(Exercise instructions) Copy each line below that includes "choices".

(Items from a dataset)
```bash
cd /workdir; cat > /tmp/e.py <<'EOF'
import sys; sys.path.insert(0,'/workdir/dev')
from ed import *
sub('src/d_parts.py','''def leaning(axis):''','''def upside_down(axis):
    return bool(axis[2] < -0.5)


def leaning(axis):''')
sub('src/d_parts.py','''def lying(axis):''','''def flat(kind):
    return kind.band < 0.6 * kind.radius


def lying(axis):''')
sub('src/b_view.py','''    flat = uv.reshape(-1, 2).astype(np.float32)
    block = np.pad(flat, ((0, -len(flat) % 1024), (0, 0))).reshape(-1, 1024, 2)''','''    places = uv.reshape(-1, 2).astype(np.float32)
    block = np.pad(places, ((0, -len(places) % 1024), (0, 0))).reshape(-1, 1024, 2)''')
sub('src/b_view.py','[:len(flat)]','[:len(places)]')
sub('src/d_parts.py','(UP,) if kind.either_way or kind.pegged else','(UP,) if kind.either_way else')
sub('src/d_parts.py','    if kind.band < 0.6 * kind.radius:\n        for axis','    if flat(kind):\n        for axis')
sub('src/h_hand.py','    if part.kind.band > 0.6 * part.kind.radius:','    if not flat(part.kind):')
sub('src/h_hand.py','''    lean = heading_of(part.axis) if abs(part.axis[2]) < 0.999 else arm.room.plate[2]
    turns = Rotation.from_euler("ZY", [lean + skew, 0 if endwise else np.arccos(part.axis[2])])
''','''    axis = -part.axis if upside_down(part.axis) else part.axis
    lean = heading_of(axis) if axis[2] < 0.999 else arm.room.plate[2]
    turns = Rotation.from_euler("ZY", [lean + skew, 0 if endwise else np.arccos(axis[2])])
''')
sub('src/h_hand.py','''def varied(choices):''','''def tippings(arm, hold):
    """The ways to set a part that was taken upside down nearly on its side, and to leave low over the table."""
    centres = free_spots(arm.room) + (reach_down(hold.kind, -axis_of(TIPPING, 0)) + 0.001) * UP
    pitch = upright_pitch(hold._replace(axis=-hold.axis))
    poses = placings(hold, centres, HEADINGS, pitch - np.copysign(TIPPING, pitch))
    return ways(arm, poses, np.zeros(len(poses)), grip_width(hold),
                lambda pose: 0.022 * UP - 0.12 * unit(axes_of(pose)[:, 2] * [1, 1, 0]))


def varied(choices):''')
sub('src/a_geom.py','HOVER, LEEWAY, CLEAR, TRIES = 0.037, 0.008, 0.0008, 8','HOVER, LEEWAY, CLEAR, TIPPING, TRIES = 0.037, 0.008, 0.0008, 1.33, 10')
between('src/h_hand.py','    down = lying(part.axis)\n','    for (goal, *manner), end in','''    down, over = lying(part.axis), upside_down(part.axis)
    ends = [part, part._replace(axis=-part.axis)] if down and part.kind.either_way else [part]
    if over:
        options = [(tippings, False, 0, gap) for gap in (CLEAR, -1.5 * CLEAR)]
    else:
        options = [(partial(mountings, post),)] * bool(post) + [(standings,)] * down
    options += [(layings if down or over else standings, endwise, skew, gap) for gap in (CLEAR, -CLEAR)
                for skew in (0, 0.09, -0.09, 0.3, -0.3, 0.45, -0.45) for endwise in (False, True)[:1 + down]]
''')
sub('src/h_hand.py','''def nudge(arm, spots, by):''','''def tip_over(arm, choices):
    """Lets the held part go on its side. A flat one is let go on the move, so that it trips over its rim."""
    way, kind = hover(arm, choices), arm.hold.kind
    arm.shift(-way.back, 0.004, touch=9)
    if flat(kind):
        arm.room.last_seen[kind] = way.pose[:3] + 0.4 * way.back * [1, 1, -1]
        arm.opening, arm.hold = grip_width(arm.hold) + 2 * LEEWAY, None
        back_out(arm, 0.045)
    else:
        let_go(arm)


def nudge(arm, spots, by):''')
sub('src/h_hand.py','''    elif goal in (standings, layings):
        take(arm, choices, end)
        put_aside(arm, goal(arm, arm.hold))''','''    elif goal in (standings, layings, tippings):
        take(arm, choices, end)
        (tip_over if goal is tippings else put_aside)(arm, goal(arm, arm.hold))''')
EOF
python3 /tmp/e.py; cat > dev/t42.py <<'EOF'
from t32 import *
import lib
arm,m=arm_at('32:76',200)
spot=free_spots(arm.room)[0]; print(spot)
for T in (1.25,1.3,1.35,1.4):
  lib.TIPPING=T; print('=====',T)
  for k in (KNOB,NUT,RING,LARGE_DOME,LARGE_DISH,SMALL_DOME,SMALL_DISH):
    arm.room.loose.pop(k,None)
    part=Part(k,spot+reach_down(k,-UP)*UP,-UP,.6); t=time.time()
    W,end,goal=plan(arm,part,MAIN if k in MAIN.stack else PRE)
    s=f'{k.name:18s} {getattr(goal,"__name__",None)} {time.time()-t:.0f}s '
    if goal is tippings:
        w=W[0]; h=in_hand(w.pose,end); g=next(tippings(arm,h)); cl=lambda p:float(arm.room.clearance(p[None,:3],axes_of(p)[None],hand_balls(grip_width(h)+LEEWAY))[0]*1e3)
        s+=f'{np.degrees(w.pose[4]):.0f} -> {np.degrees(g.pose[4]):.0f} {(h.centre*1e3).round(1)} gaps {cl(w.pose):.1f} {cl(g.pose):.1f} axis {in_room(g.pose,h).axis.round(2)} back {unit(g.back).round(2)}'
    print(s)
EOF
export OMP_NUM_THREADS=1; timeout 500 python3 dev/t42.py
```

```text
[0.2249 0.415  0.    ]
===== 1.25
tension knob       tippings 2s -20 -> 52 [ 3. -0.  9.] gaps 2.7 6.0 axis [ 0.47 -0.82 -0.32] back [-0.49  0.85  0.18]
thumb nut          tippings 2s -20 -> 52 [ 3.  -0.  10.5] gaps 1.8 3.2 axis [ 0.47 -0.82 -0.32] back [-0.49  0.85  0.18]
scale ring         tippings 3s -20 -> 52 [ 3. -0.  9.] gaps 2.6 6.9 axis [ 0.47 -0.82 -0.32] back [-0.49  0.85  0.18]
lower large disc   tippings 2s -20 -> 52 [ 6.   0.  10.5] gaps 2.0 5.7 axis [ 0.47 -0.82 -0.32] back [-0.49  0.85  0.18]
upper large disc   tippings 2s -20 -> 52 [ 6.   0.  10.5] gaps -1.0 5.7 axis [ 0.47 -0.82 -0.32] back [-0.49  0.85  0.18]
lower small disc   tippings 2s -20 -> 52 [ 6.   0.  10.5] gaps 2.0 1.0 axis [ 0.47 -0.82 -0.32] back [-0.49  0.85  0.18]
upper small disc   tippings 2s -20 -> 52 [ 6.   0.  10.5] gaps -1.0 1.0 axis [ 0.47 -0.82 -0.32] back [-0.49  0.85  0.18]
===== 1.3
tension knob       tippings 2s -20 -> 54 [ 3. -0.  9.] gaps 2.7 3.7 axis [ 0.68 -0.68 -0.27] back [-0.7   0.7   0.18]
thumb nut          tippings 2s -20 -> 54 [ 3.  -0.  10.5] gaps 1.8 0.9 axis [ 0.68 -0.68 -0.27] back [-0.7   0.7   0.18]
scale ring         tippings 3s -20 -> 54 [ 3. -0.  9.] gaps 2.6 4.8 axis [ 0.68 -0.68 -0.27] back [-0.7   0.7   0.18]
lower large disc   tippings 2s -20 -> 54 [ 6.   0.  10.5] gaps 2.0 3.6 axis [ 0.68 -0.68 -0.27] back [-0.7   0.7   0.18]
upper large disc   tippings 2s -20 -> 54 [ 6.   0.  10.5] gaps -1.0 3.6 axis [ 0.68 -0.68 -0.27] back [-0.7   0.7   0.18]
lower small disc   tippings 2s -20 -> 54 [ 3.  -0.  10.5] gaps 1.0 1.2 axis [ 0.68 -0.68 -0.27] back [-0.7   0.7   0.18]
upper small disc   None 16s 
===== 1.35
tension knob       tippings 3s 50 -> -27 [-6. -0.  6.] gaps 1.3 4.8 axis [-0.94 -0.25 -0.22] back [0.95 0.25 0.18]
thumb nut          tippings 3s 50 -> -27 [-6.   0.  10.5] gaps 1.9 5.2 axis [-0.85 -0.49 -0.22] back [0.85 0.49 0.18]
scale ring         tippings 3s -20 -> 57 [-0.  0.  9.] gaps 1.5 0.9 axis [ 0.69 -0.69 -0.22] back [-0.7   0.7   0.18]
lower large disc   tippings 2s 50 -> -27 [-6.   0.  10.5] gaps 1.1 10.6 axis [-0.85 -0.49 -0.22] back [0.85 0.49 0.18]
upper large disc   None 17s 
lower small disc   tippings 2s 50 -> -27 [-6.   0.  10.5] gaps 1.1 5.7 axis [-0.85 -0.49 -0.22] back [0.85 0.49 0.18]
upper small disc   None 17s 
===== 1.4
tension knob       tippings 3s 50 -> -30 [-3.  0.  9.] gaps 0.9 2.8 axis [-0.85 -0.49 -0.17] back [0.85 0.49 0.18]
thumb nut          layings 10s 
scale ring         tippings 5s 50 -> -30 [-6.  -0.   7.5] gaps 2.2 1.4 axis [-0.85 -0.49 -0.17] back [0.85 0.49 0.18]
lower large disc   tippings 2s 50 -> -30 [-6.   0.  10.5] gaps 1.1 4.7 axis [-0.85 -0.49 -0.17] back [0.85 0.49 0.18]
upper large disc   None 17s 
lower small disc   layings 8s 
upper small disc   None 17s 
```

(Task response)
sub('src/h_hand.py','''def varied(choices):''','''def tippings(arm, hold):
def varied(choices):''')
sub('src/h_hand.py','''def nudge(arm, spots, by):''','''def tip_over(arm, choices):
    way, kind = hover(arm, choices), arm.hold.kind
        take(arm, choices, end)
        take(arm, choices, end)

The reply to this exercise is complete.